Смертью Элиот называет заведующего отдела невропатологии. То, что мы слышим от Смерти в лаборатории, может показаться непонятным для человека с улицы, но не для нас.
— Обратите внимание, какая это плотная клеточная опухоль, — говорит нараспев заведующий. — Она демонстрирует плеоморфизм ядер, то есть ядра разных размеров и форм, а еще митозы, очень многочисленные, и утолщенные кровеносные сосуды с выраженными эндотелиальными клетками.
Заведующий — утонченный и культурный человек, потомок европейских королевских особ, не догадывающийся о том, что Элиот отдал ему роль в фильме Бергмана. Он произносит свои реплики в отстраненной и поучительной манере.
— Мы не обнаружили некроза, но опухоль уже отвечает критериям глиобластомы. Видно огромное скопление, нагромождение клеток — очень серьезная проблема. Митозы делятся на первый, второй, третий и четвертый классы, и четвертый класс, самый скверный, подразумевает наличие митозов и клеточной пролиферации, что мы и имеем в данном случае.
Все это очень интересно, все очень назидательно и по существу, но в другом конце больницы мистер Геррити, пожарный в отставке с дружной семьей, человек, из чьего мозга был извлечен этот образец, ожидает приговора, и Смерть делегировал нам задачу сообщить ему эту новость. Для заведующего все кончено, его работа выполнена. Но для мистера Геррити, для его семьи и для нас это Перл-Харбор, и Вторая мировая война только начинается.
У меня есть друг, один из ведущих судебных адвокатов в Бостоне, спец по делам об убийстве, и недавно он был очень подавлен, потому что только что проиграл дело. Хотя и мне, и ему было ясно, что его клиент действительно совершил вменяемое ему преступление, он чувствовал себя паршиво, потому что парень отправлялся в тюрьму на пожизненный срок.

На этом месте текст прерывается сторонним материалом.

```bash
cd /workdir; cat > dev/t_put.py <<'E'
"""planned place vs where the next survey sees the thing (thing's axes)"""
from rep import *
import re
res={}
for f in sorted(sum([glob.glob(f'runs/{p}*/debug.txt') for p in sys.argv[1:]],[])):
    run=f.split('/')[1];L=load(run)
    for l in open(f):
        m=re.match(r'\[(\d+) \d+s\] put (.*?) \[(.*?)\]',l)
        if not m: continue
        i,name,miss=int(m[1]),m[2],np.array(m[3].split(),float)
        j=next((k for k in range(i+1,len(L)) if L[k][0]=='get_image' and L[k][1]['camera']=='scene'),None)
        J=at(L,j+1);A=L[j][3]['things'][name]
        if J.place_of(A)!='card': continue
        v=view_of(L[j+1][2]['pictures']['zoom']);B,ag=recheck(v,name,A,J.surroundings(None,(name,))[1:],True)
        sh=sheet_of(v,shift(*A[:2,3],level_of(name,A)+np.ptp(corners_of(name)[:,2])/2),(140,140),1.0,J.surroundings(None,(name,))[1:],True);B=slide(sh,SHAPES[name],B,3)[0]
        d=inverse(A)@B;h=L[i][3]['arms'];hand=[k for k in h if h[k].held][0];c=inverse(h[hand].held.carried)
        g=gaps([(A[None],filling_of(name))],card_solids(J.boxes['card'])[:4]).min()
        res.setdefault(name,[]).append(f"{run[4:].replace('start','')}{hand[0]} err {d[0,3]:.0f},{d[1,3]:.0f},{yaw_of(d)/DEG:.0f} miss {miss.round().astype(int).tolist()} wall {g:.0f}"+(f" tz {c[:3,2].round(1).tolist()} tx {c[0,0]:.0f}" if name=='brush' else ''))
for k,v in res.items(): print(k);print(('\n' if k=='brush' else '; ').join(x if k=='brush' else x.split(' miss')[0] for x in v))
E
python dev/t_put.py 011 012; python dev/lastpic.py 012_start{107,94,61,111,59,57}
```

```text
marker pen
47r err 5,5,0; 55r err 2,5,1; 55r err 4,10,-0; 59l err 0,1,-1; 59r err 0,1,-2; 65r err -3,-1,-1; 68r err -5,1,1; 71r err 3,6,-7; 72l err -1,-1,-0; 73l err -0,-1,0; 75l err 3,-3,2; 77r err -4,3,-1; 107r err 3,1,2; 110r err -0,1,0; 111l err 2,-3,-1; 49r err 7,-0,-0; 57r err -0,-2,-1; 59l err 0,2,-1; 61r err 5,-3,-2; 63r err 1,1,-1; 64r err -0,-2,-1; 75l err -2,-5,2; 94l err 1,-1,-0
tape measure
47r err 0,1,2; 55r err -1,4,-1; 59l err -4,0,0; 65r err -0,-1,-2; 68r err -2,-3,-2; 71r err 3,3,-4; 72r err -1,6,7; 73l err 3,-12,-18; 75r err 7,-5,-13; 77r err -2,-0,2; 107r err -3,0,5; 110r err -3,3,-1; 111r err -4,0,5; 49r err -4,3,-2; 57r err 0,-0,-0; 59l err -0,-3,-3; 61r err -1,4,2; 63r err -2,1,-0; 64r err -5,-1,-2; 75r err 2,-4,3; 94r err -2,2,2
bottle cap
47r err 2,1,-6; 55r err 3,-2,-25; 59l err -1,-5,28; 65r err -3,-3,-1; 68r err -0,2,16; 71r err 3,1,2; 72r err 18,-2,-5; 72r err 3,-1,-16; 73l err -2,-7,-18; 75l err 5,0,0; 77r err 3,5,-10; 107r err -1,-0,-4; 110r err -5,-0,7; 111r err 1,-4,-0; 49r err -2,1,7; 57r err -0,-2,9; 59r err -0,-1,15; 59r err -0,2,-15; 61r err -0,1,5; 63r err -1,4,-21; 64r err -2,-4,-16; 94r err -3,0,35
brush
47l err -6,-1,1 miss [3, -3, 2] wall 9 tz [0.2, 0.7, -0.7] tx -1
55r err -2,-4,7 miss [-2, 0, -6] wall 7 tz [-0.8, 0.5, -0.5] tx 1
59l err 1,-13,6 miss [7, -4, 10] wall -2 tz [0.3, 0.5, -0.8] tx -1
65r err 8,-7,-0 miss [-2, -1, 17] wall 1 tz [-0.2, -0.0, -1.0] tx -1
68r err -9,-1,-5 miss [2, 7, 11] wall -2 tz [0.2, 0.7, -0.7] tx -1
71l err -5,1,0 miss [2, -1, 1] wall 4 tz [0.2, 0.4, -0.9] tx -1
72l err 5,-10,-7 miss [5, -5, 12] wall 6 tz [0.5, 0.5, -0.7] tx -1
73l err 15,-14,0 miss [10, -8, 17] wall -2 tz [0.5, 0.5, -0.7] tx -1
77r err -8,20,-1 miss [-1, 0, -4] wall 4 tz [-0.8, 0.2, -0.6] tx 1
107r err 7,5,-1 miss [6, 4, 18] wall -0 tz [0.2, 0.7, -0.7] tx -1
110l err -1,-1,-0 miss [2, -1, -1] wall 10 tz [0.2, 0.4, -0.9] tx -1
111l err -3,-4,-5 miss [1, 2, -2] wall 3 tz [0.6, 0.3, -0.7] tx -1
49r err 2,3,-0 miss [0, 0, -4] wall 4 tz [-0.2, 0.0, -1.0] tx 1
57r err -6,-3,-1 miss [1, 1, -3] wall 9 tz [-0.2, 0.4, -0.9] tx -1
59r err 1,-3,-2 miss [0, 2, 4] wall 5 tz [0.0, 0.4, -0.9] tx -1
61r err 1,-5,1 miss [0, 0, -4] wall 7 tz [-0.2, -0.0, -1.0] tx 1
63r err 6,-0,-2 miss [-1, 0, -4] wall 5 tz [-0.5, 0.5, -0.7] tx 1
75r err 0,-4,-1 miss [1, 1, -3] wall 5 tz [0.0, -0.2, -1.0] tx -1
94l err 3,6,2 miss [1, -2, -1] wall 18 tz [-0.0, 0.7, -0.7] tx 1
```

— Могу тебе посочувствовать, — сказал я ему, — потому что знаю, каково это — проиграть дело.
Когда приговор безвозвратный, ты всегда будешь думать, достаточно ли ты старался.
Когда я бываю в отделении интенсивной терапии, то регулярно сталкиваюсь с ситуациями, когда малейшая ошибка может вынести кому-то пожизненный приговор: сделать калекой или даже убить. Потенциал для ошибки может возникать несколько раз на дню, и, поскольку мне приходится работать быстро, я часто с ними сталкиваюсь. У меня нет времени на подготовку, которое дают судебному адвокату: нет времени тщательно изучить ситуацию и разобраться в каждой детали, четко следовать всем существующим правилам доказывания, у меня нет возможности попросить перенести слушание, если в этом возникает необходимость. Каждый день я могу проходить через то, с чем мой друг-адвокат сталкивается только три или четыре раза в год, с похожим исходом, в мучительном ожидании и с таким же уровнем ответственности.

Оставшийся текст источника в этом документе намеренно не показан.